Monday's conference -- on issues of the Caucasus region -- opened with a long exchange of ideas on the presidential succession in Georgia. One panelist was Charles Fairbanks, director of SAIS' Central Asia-Caucasus Institute.

Fairbanks began by saying that even one of the most stable democracies -- the U.S. -- can have trouble deciding on its next president. Therefore it should not be surprising that there is apprehension over who will follow Shevardnadze as Georgia's leader.

He was particularly concerned about Russia's influence on its small neighbor. He noted that Russia recently exempted people living in Abkhazia and Ossetia from visa requirements imposed on other Georgian residents. The two separatist regions are near Georgia's border with Russia and have large ethnic-Russian populations.

Fairbanks said if Russia increases this sort of pressure on Tbilisi, then Georgia's contact with the West could be choked off.

Another panelist went further.
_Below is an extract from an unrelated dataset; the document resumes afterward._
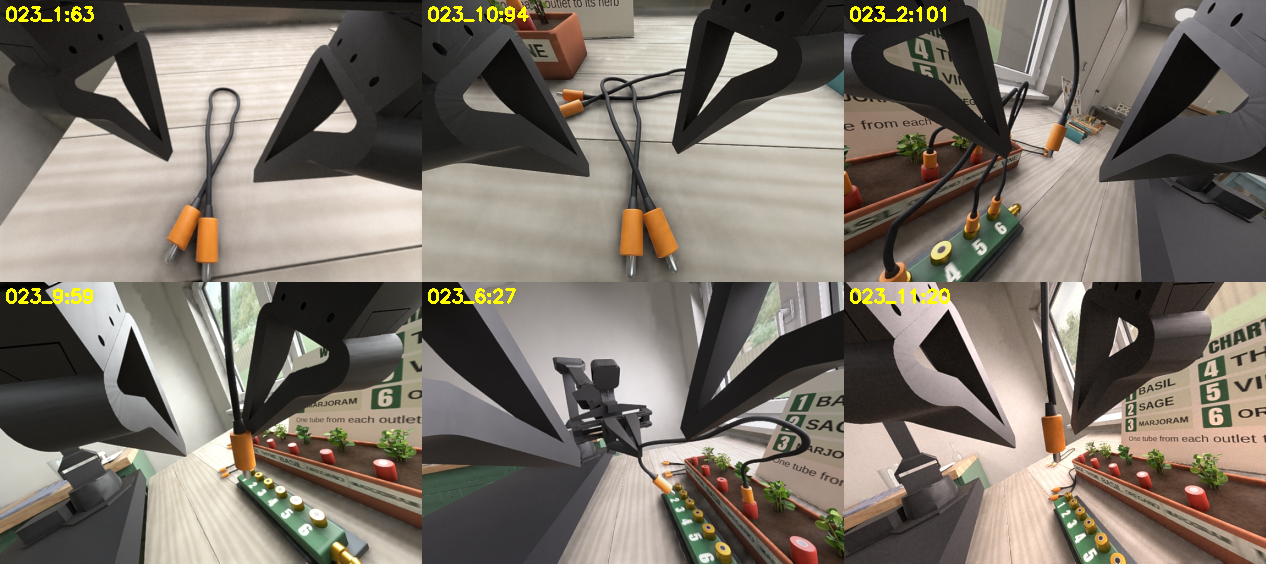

He is Paul Joyal, a Washington businessman who publishes Intercon's Daily, a digest of news from the Commonwealth of Independent States.

Joyal said he believes the Russian government under President Vladimir Putin is restoring a frightening aspect of the old Soviet rule to his country. Besides the visa exemptions for Abkhazia and Ossetia, he cited its embrace of the Stalinist-era national anthem and the recent trial of Edmond Pope, an American whom a Moscow court last week convicted of espionage and sentenced to 20 years in prison.

"It appears to me that there is a re-emergence of a counterintelligence state in Russia that we're seeing today."

For the most part, however, panelists expressed optimism about Georgia's future.

Fairbanks said in most cases, former Communist countries in Eastern Europe and Central Asia have had successful presidential elections. He noted that even the authoritarian Slobodan Milosevic was successfully voted out of office as Yugoslavia's president. But he also said heads of state in these countries try to manipulate election results as much as they can.

"When it became clear that he [Milosevic] had lost the election, that was decisive. But, on the other hand, as we also know, elections are usually fraudulent to a greater or lesser degree."

Ghia Nodia, a Georgian intellectual who founded the Caucasian Institute for Peace, agreed and elaborates on Fairbanks' point.

"People assume that elections will be rigged to some extent. But there is some extent after which they are getting angry."

Nodia said he expects Shevardnadze will either explicitly or implicitly designate his choice for successor, then step aside and let Georgia's voters decided if the heir-apparent is to their liking. And he gave a great deal of time to listing which political leaders might be candidates for the position.

But Nodia stressed that it is too early for such forecasts. He said the field of candidates will be clearer after parliamentary elections in 2003.

Korneli Kakachia, a Georgian political activist, agreed it is too early to consider possible candidates, but for a different reason. He said political leaders interested in becoming Georgia's president are at the moment not making their intentions known.

"None of them want now to be active in public because there is a threat that when you are too active, it might turn against you after some time."

Finally, Kakachia said, it is not important who succeeds Shevardnadze but what his policies will be. And that, Kakachia said, is even more difficult to forecast.

Others taking part in the conference were David Darchiashvili, the head of the research department of the Georgian parliament, and Colonel Archil Tsintadze of the Georgian Army.